If, by giving up a lesser happiness,

one could experience a greater happiness,

a wise person would renounce the lesser,

to behold the greater.

Dhammapada 290

 

I’ve hiked a lot in the mountains, and sometimes a friend farther up the trail has turned and looked back and encouraged me onward. Such a friendly gesture: Come join me . . . watch out for the slippery ice . . . you can do it! I’ve often thought about those moments while writing this book, which is about the heights of human potential: about being as wise and strong, happy and loving, as any person can ever be. If those heights are like a great mountain, awakening is the magnificent journey that carries you along toward the top. Many real people have gone very far up—the great sages and teachers throughout history as well as others no one has heard about—and I imagine them turning with a sweet smile and beckoning us to join them.

Those who have climbed this mountain come from different cultures and have different personalities, but they all seem alike to me in seven ways. They are mindful; they are kind; they live with contentment and emotional balance through even the hardest times; they are whole and authentic; they are present here and now; they speak of feeling connected with everything; and a light shines through them that does not seem entirely their own. 

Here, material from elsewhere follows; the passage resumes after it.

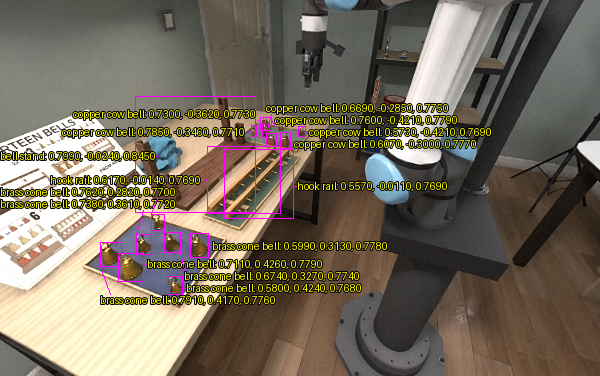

You might have your own examples of inspiring people you’ve heard about, or whose words you’ve read or listened to, or perhaps even met. These individuals are models to us of what is possible. I’ve known some of them myself. They are down-to-earth, humorous, realistic, and supportive—not the cartoonlike stereotype of exotic characters in caves making cryptic pronouncements. They have no interest in celebrity. Some have taken a spiritual approach, while others have been secular. Their realization is genuine, and it’s the result of the path they’ve traveled, not some unique transformation that’s unattainable for the rest of us. Through their own example, they demonstrate that wonderful ways of being lie ahead, that accessible paths lead onward, and that much as their own efforts were fruitful, ours can be, too.

And remarkably, you can see some of their qualities already deep down inside yourself, even if they’re sometimes covered over by stresses and distractions. These ways of being are not reserved for the few. They are opportunities for all of us—and we’ll be exploring how to develop them in these seven practices of awakening: 

•    steadying the mind

•    warming the heart

•    resting in fullness

•    being wholeness

•    receiving nowness

•    opening into allness

•    finding timelessness

There are many traditions, which are like many routes up the mountain of awakening. Nonetheless, on each of these routes, we find the same steps taken again and again: steps of steadiness, lovingness, fullness, wholeness, nowness, allness, and timelessness. This is some of the most profound and perhaps sacred territory there is. It is ultimately beyond science and logic, so words about it can be loose, metaphorical, and poetic. 

The complete development of these seven ways of being marks the pinnacle of human possibility, which could be called enlightenment or full awakening. Meanwhile, even the first simple sense of them is very useful in everyday life. For instance, while dealing with stressful challenges, it’s so good to rest in the fullness of feeling already peaceful, happy, and loved. And whether it is for the beginning of the path or its end, today we have an unprecedented opportunity to explore a kind of reverse engineering of awakening that is grounded in the living body.

Aiming High

Neuroscience is a young science. Still, we can study the examples of those who have gone far up the mountain and ask: How do you do that? What must be happening in your body so that you stay centered when things are falling apart around you? What changes in your brain help you be compassionate and strong when others are hurtful or threatening? What is the underlying neural basis for engaging life without any sense of craving, without any sense of greed, hatred, or delusion? 

There aren’t yet neurologically definitive answers to these questions. We don’t know everything. But we do know more than nothing, and emerging science can highlight and explain plausibly beneficial practices. And when the science is unclear, we can still use reasonable ideas and methods from modern psychology and the contemplative traditions.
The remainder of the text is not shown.